Talvez por isso, a história mais explorada da obra de Swift seja a primeira, aquela em que Gulliver, após um naufrágio, vai parar num país habitado por diminutos seres humanos. E é justamente essa a cena que abre o espetáculo. Núm primeiro momento, ela provoca encantamento na plateia, porque os pequeninos seres são encarnados por marionetes – o que seria uma solução perfeita para acentuar a diferença de tamanho entre Gulliver e seus anfitriões.

Mas há uma quebra de expectativa quando se percebe que os pequeninos falam um idioma só compreendido em sua terra, Lilliput.
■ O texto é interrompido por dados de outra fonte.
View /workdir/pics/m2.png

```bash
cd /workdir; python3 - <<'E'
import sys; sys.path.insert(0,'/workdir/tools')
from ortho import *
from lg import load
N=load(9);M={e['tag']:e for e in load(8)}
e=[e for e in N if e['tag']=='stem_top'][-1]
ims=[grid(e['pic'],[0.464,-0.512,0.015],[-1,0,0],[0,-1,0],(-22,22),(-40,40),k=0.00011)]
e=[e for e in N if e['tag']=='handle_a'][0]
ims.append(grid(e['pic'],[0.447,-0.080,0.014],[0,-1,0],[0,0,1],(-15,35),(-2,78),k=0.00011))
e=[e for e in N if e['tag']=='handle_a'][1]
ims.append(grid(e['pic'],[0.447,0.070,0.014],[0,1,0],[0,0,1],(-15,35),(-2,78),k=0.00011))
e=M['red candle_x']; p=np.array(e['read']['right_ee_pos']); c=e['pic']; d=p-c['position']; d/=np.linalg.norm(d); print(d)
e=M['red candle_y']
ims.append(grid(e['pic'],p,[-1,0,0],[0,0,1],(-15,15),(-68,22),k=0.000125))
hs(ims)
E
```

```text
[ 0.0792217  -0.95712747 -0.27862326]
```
E como as crianças da plateia são brasileiras, elas ficam privadas de entender o que se passa no palco. O ideal seria que os diálogos fossem “traduzidos” para o português. Isso não prejudicaria em nada o espetáculo, pelo contrário, faria com que o público fosse conquistado logo na primeira cena.

Ao deixar Lilliput, Gulliver vai parar numa terra de gigantes, onde é tratado como se fosse uma atração de circo. Nesse quadro, em que o personagem vivencia um grande sofrimento, a diretora utiliza o teatro de sombras. A ideia é boa, pois a escuridão ajuda a passar para o público a aflição de Gulliver.

Carregado pelo bico de uma gaivota, o protagonista consegue escapar dos gigantes. E depois de uma longa cena, que poderia ser enxugada, encontra uma japonesa e seu assistente. Esse é o quadro mais bem resolvido do espetáculo. Nele, os atores, todos com ótimo trabalho de corpo e grande inclinação para a comédia, têm a chance de mostrar seu virtuosismo. Os números de plateia são divertidos, agradando em cheio ao público.

Uma trilha sonora bem concebida e executada

Logo depois, Gulliver chega à terra dos Houyhnhnms, sua última parada antes de voltar para casa. A necessidade dessa cena, bastante complexa para as crianças, é questionável no espetáculo.

Na ficha técnica, chama especial atenção a direção musical de Elaine Giacomeli. Tanto a música quanto a sonoplastia, executadas ao vivo, traduzem com perfeição as mudanças de lugares e de estados da alma do personagem. Também são muito bem elaborados os figurinos de F. E. Kokocht e os bonecos de Virgilio Zago.

Gulliver é um espetáculo bem cuidado, estrelado por um elenco versátil. É uma pena que o excesso de informações, tanto, no texto quanto nos diferentes recursos utilizados pela diretora, tenha ofuscado o brilho que a montagem poderia ter. Mesmo assim, a peça tem qualidades que podem agradar a crianças de todas as idades.